Among the film industry's leading critics in 1936, the entertainment trade publication Variety bestowed perhaps the highest praise on the production:
Dodsworth is a superb motion picture, which yields artistic quality and box office in one elegantly put together package. It rates maximum enthusiasm. It is one of the best pictures this year or any other year and a golden borealis over the producer's name.
...While the production is praiseworthy in all phases there will probably be an inclination to ascribe the tight wholeness of it all to Sidney Howard's script. He transposes his own stage play version of Sinclair Lewis into a picture that uses the camera to open up the vista a little and enrich a basically fertile theme. William Wyler's direction and the editing credited to Danny Mandel have camouflaged all the seams. Picture has a steady flow and even a dramatic wallop from zippy start to satisfying finish.

Writing for The Spectator in 1936, Graham Greene gave the film a good review, describing it as "a very well-made and well-acted film". Greene criticized the director's overuse of music which he described as "almost incessant", however he praised the "naturalness" of the picture as a quality all too rare in film.

The film was named one of the year's ten best by The New York Times, and was one of the top twenty box office films of the year.

The film historian and Turner Classic Movies host Robert Osborne named Dodsworth his favorite film.
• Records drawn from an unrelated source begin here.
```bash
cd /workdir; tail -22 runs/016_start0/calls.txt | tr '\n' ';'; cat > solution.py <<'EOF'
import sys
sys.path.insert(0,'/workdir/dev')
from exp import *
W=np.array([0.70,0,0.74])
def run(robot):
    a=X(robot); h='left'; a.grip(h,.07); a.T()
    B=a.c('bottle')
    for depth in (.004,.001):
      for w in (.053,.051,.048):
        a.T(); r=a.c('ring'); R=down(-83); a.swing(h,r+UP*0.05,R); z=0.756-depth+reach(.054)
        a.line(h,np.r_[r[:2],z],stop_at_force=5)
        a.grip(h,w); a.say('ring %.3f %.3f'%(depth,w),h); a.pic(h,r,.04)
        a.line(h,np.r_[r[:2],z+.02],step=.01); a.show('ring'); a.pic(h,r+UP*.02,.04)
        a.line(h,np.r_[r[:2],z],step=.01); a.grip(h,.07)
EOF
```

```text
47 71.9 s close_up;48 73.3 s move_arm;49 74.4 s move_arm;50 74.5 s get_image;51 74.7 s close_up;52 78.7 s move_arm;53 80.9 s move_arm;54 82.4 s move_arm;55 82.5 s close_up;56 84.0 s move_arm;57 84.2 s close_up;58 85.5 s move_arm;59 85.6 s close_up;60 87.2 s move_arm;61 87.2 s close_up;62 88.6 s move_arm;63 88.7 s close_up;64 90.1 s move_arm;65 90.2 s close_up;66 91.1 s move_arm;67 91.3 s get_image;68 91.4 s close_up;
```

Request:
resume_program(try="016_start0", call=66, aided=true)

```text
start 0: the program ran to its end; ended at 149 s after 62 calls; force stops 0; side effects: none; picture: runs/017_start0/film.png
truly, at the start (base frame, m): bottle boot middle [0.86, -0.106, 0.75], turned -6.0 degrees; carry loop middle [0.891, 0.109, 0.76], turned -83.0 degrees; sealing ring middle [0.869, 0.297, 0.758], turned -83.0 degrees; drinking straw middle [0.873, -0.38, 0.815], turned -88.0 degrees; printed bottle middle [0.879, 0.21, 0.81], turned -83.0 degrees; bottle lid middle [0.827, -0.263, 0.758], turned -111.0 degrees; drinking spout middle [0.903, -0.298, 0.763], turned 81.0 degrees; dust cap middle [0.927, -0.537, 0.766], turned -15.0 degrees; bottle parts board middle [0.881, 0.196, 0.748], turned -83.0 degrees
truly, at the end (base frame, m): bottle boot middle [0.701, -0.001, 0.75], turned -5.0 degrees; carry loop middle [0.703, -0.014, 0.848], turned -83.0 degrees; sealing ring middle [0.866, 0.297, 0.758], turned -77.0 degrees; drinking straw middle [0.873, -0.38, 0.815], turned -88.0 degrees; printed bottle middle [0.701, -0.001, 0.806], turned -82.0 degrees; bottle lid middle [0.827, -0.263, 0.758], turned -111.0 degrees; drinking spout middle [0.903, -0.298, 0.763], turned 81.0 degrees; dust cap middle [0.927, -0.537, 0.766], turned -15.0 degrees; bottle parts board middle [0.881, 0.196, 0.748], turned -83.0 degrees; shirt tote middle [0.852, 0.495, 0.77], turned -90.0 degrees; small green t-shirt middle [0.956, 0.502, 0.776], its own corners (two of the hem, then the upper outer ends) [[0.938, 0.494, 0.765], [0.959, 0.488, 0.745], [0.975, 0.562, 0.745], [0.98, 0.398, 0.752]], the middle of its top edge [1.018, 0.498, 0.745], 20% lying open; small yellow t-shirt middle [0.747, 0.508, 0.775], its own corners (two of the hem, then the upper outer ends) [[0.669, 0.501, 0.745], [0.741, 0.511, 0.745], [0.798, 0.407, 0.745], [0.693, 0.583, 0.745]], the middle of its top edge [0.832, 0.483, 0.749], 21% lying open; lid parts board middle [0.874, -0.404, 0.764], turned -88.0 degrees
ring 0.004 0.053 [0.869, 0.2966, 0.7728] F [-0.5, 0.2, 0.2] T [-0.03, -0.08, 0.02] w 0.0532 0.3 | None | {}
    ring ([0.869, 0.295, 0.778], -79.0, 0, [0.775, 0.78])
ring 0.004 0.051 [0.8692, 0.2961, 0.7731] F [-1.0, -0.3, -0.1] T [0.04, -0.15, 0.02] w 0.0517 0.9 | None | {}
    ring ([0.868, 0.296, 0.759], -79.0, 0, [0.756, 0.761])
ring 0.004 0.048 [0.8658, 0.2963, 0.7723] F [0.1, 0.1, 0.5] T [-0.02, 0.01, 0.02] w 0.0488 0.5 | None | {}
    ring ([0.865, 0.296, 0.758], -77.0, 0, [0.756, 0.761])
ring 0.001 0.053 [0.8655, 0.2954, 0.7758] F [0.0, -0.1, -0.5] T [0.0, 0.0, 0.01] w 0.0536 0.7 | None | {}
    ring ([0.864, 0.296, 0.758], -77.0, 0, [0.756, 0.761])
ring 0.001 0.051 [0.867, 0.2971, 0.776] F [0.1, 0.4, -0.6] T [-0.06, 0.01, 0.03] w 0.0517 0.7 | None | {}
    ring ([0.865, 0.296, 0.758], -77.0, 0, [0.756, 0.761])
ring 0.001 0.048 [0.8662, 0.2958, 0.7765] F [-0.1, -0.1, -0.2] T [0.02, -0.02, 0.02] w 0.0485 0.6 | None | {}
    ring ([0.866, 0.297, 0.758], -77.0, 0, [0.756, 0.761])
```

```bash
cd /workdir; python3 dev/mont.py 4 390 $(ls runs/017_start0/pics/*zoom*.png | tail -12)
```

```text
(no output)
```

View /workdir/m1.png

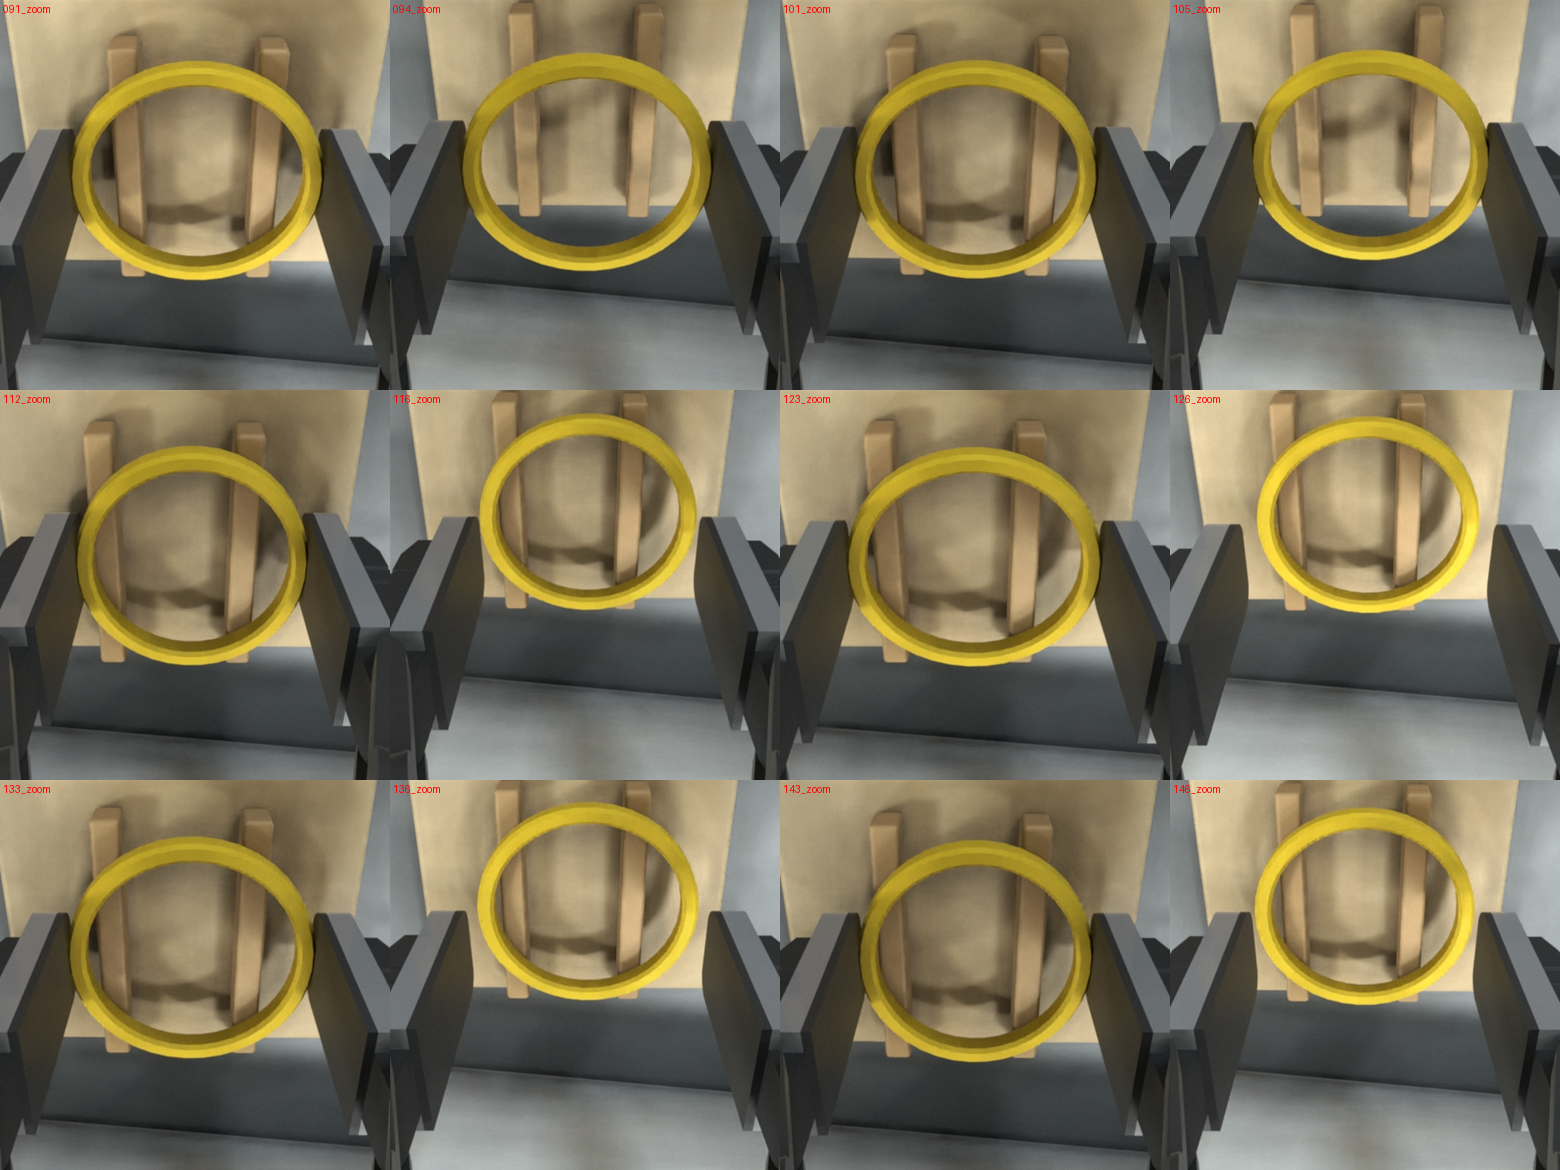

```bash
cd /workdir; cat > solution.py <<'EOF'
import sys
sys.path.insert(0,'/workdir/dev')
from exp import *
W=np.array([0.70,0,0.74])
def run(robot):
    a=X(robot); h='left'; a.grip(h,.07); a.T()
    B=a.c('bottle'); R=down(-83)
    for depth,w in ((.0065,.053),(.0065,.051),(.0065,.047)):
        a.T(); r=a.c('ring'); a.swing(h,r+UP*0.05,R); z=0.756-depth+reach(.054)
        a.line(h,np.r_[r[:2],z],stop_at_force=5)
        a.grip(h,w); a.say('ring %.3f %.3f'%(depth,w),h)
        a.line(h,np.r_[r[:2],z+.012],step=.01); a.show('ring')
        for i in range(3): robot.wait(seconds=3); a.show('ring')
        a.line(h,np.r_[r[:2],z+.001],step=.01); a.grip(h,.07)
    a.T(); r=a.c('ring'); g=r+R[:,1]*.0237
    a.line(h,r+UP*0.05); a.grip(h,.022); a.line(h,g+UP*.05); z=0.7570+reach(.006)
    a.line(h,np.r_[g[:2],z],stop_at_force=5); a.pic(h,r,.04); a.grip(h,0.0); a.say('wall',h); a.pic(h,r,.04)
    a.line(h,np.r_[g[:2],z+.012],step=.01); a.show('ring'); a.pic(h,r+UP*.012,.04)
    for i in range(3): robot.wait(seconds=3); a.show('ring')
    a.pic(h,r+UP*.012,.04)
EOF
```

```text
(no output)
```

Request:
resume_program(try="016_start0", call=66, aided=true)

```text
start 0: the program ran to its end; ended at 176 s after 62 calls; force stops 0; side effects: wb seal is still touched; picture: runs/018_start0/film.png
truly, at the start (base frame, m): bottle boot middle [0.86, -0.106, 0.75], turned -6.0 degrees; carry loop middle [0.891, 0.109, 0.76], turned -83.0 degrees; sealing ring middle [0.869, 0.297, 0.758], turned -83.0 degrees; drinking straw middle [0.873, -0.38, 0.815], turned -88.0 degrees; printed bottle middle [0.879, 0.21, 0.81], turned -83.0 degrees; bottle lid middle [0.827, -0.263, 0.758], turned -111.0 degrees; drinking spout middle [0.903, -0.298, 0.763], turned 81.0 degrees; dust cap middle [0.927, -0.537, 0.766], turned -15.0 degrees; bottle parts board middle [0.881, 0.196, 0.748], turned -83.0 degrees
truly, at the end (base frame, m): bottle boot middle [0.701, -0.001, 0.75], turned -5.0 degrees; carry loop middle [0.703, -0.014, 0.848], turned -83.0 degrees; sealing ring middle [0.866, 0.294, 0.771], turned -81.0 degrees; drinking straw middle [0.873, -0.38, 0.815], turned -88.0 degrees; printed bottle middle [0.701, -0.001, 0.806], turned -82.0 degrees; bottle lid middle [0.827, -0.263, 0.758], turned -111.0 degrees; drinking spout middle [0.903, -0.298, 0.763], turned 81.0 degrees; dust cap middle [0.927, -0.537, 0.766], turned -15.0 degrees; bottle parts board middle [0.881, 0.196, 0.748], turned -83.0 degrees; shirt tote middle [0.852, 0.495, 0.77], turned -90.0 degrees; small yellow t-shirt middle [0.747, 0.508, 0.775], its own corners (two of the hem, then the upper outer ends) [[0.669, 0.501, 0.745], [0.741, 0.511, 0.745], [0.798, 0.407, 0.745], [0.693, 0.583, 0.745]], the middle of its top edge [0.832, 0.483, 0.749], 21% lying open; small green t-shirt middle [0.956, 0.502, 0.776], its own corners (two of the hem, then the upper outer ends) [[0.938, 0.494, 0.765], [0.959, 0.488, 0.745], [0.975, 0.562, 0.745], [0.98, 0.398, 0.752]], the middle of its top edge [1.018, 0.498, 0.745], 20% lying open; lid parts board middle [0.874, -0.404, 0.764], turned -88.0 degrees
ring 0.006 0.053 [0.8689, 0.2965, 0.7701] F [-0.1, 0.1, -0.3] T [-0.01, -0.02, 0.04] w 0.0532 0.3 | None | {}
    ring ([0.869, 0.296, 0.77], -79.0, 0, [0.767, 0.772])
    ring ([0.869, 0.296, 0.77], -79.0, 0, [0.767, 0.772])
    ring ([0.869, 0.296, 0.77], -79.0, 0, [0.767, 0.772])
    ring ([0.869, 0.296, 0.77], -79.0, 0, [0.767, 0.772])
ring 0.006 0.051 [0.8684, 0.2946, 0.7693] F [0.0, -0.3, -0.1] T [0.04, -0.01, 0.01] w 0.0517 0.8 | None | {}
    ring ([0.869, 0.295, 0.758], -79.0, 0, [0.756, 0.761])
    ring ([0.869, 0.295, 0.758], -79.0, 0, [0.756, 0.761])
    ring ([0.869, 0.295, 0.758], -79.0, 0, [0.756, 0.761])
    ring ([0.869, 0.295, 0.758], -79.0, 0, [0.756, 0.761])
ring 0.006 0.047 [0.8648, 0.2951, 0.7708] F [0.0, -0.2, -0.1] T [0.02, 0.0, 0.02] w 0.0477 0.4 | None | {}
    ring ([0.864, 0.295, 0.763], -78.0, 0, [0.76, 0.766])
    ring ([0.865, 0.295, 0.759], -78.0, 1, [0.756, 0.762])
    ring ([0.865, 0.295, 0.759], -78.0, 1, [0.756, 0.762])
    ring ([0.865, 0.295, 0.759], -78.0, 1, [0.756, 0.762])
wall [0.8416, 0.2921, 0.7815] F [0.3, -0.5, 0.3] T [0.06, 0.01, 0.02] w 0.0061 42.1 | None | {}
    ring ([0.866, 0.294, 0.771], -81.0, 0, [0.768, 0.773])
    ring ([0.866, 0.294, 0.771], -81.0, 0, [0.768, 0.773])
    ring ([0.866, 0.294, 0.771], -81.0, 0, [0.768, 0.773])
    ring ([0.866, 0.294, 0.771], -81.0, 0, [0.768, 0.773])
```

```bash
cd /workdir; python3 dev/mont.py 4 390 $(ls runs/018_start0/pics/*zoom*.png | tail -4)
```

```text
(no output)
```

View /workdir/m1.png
In his 2007 book Bambi vs Godzilla: On the Nature, Purpose, and Practice of the Movie Business playwright and director David Mamet cited Dodsworth as being one of four movies that he considers "perfect films" (the other three being The Godfather, A Place in the Sun and Galaxy Quest).
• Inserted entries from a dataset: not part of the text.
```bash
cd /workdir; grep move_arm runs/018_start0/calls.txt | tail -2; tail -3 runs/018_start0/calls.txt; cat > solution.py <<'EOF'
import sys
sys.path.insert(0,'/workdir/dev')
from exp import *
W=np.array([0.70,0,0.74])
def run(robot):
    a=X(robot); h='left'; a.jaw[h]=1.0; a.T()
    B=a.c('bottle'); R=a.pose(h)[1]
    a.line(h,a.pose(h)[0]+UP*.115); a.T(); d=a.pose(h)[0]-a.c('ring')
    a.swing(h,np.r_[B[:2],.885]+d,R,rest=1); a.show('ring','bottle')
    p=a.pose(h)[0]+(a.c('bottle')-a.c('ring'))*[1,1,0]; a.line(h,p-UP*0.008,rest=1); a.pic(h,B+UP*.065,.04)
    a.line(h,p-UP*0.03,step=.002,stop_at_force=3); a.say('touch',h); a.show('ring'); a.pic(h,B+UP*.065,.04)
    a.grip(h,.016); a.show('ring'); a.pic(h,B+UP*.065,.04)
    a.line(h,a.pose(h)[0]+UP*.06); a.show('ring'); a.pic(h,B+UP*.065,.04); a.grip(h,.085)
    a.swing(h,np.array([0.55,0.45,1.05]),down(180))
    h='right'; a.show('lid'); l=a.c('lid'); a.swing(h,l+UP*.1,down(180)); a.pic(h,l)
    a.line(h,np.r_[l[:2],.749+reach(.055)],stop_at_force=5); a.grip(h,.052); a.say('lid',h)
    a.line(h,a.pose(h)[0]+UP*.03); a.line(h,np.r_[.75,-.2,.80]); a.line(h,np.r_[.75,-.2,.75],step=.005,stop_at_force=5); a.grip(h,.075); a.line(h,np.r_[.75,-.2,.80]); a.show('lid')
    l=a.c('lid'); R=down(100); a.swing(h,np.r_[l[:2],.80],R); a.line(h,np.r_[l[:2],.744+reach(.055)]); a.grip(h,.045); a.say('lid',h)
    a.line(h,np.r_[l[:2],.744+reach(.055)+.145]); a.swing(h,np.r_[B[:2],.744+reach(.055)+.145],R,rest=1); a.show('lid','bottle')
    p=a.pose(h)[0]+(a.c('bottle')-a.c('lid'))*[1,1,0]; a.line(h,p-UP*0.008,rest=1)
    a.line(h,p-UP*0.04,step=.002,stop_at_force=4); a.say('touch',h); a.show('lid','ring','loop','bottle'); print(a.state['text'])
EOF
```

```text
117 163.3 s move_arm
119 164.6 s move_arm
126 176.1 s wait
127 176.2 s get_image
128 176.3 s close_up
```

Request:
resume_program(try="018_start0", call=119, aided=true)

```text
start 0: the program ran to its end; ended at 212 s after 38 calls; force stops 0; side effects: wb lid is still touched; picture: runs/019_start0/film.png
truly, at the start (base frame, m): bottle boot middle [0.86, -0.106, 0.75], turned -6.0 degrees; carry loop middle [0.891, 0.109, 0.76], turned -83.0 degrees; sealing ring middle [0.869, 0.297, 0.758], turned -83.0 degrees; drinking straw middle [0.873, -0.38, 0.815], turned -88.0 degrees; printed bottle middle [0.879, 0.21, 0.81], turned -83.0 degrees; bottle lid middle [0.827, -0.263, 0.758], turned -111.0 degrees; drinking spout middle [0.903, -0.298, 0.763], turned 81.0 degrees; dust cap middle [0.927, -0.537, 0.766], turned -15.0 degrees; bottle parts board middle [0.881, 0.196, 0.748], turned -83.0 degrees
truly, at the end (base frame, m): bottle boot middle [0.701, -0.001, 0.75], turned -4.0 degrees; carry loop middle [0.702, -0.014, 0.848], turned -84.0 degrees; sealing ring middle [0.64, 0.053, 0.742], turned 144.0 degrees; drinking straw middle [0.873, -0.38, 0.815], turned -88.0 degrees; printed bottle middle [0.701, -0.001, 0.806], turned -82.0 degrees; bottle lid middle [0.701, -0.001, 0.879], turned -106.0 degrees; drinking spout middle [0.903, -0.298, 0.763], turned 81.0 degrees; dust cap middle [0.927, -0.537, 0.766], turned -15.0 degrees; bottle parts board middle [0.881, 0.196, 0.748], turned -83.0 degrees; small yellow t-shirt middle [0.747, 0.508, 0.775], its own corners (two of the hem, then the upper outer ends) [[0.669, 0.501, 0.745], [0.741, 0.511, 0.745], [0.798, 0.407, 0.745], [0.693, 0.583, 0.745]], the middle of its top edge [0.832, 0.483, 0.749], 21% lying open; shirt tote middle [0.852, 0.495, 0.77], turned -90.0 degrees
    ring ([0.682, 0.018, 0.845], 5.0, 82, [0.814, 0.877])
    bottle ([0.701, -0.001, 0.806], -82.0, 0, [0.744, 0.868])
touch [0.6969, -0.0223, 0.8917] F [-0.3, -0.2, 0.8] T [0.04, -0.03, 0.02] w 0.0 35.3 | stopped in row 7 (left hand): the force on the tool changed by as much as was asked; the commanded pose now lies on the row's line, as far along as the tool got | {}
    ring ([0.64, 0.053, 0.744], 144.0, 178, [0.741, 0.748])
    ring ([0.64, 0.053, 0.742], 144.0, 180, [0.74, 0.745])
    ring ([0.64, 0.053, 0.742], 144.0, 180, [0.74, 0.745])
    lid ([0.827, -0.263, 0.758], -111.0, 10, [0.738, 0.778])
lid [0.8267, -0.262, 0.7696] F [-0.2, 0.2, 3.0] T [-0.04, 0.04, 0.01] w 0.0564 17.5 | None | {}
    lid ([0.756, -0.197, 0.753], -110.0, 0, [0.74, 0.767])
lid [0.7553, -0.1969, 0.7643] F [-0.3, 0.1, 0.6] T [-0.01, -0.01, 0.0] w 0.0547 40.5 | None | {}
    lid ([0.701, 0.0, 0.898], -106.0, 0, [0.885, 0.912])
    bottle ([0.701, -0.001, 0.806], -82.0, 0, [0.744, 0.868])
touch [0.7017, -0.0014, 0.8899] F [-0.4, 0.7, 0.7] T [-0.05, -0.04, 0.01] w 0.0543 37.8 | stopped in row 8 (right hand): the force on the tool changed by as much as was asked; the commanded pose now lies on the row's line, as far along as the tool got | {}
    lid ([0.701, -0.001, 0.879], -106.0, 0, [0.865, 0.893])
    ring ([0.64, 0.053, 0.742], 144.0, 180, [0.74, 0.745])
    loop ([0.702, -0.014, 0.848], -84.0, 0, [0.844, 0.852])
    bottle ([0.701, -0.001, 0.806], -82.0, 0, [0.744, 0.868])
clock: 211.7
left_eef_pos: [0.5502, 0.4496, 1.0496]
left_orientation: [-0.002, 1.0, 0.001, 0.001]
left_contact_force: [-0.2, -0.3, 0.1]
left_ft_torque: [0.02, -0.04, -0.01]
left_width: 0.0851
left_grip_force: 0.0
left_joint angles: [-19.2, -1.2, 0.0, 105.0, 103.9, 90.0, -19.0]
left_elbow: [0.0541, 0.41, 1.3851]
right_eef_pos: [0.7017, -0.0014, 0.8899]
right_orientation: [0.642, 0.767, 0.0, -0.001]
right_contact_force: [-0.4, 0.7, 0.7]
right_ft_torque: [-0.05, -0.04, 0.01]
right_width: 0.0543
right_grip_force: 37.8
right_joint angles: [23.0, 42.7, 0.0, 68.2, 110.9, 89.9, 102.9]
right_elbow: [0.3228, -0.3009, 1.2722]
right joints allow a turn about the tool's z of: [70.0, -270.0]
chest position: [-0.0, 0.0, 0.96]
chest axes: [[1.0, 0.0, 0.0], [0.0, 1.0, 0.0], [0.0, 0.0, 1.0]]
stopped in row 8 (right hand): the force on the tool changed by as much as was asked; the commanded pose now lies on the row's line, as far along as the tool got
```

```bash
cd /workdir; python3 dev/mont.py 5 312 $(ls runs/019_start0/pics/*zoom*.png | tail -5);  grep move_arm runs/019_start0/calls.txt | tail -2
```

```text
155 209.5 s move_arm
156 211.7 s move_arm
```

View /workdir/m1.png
In 1990, Dodsworth was selected for preservation in the United States National Film Registry. In 2005, Time magazine named it one of the 100 best movies of the past 80 years.

The February 2020 issue of New York Magazine lists this film as among "The Best Movies That Lost Best Picture at the Oscars."

==Awards and nominations==
At the Academy Awards, the film was nominated for seven awards, winning one.
- Wins
- Best Art Direction: Richard Day
- Nominations
- Outstanding Production: Samuel Goldwyn Productions
- Best Director: William Wyler
- Best Actor: Walter Huston
- Actress in a Supporting Role: Maria Ouspenskaya
- Best Sound Recording: Thomas T. Moulton
- Best Writing (Screenplay): Sidney Howard

=== Adaptations===
Lux Radio Theatre aired a one-hour adaptation on two occasions in 1937; first on April 12, 1937, then on October 4, 1937. Huston recreated his role for both broadcasts, and both times Fran was portrayed by his wife, Nan Sunderland.